A mere few days later, I came home from a run to a huge box outside my apartment door. This meant that Jack bought me a desk and one of my neighbors kindly brought it in from the front porch and up the stairs. My love of the human race inching back with these two acts of kindness.
Before I even thought about taking a shower, I carried the box inside and began assembling it. A few minutes later, I’d accomplished two things: actually read the directions for the first time in the 28 years I have circled our shared sun and set up my desk in its new home in the living room, tucked next to the books and records.
I’ve sat here every day since—working on homework and a few new pieces of art.

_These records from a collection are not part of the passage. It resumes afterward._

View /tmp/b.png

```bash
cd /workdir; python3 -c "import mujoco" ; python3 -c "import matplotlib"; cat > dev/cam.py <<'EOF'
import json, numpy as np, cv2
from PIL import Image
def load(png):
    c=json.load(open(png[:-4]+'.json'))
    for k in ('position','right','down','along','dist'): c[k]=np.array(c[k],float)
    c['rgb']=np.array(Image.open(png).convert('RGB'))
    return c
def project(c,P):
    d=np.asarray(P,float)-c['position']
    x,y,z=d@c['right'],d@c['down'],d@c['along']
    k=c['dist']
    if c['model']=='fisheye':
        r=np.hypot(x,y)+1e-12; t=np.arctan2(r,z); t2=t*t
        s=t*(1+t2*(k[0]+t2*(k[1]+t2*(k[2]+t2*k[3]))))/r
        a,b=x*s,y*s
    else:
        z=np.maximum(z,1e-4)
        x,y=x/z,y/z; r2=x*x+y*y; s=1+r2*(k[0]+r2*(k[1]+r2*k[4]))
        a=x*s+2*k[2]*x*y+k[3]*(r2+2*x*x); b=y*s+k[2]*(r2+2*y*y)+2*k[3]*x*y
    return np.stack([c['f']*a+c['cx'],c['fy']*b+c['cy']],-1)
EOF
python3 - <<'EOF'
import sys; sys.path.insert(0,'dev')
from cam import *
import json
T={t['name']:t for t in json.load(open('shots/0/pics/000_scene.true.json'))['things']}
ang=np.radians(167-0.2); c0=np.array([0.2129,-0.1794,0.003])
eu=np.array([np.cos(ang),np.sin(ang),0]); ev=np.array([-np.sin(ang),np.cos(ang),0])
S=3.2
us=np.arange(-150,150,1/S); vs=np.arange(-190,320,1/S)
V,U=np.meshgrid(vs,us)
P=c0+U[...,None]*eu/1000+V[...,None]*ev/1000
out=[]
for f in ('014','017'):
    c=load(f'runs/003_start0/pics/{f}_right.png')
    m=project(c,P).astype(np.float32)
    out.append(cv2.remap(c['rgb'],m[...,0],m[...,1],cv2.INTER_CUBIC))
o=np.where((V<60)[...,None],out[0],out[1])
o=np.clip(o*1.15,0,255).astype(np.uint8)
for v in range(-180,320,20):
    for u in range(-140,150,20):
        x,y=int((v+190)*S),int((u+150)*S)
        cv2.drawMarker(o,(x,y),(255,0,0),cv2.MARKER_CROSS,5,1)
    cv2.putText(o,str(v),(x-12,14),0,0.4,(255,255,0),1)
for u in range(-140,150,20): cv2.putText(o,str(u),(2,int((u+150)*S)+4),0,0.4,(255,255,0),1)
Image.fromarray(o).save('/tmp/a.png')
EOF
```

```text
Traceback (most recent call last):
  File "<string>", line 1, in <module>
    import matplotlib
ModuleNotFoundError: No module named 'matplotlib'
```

It’s funny how something as simple as my own desk has made me feel inspired to create. I now have a dedicated space where I can channel creativity and foster a focused environment. It makes me proud of myself for for having worked and studied from home for nearly two years without one. We are resilient creatures, but I’ve been using the wrong-sized bandaid for the large wound known as turning my home into an office and library (and gym, yoga studio, movie theatre, and restaurant). Some of the reasons for this sustained discomfort were our of my control, but it has me thinking of what other areas of my life have I’ll-fitting bandaids on them.
Maybe it’s time for me to sit at my new desk and think deeply about that. In what ways could I show up for myself more? In what ways, as was the case here, could I state my needs and be heard? When could I ask for help?
“How we spend our days is of course how we spend our lives.”
— Annie Dillard
Crooked to take a place in the light
I’ve decided that this line is my next tattoo. It’s funny how some things just jump off the page for you. I could see that flower so clearly, bending itself towards a sliver of sun. Crooked just to stay in the light. I love that. I’ve noticed a newfound optimism in myself that sometimes gets buried by anxiety, but it’s there, trying to stay out of the dark. (That’s a meta metaphor if I’ve ever seen one.) This optimism has me chasing the good stuff, trying to run alongside it for as long as I can. This is something I’m enjoying. It’s making me like myself more. I want to remind myself to be like the flower and bend towards the sun. Sometimes there will be no sun, but that’s not the fault of the flower, that’s just how weather, like life, goes sometimes.
Poem by Allen Ginsberg
The Birth of Venus at Night
Recommended reading
For those of us who could stand to simplify, check out Need Less, Desire Less
For those who believe in both science and miracles, read the latest updates on the James Webb Space Telescope
For my writers, here’s a long read (4,430 words!) for you: On Writing: An Abecedarian
Wait, you're only 28? Guess you don't realize how accomplished you are for 28. Love your blog. Like these new links on the bottom. The collages are great to see. I like this "need less, desire less" mantra. I can tell you from my perspective (MUCH older), this should be cultivated. I wasn't raised with social media, and I am thankful for that. Too much of it is negative. Your time is valuable. Silence can be calming. Thanks, again!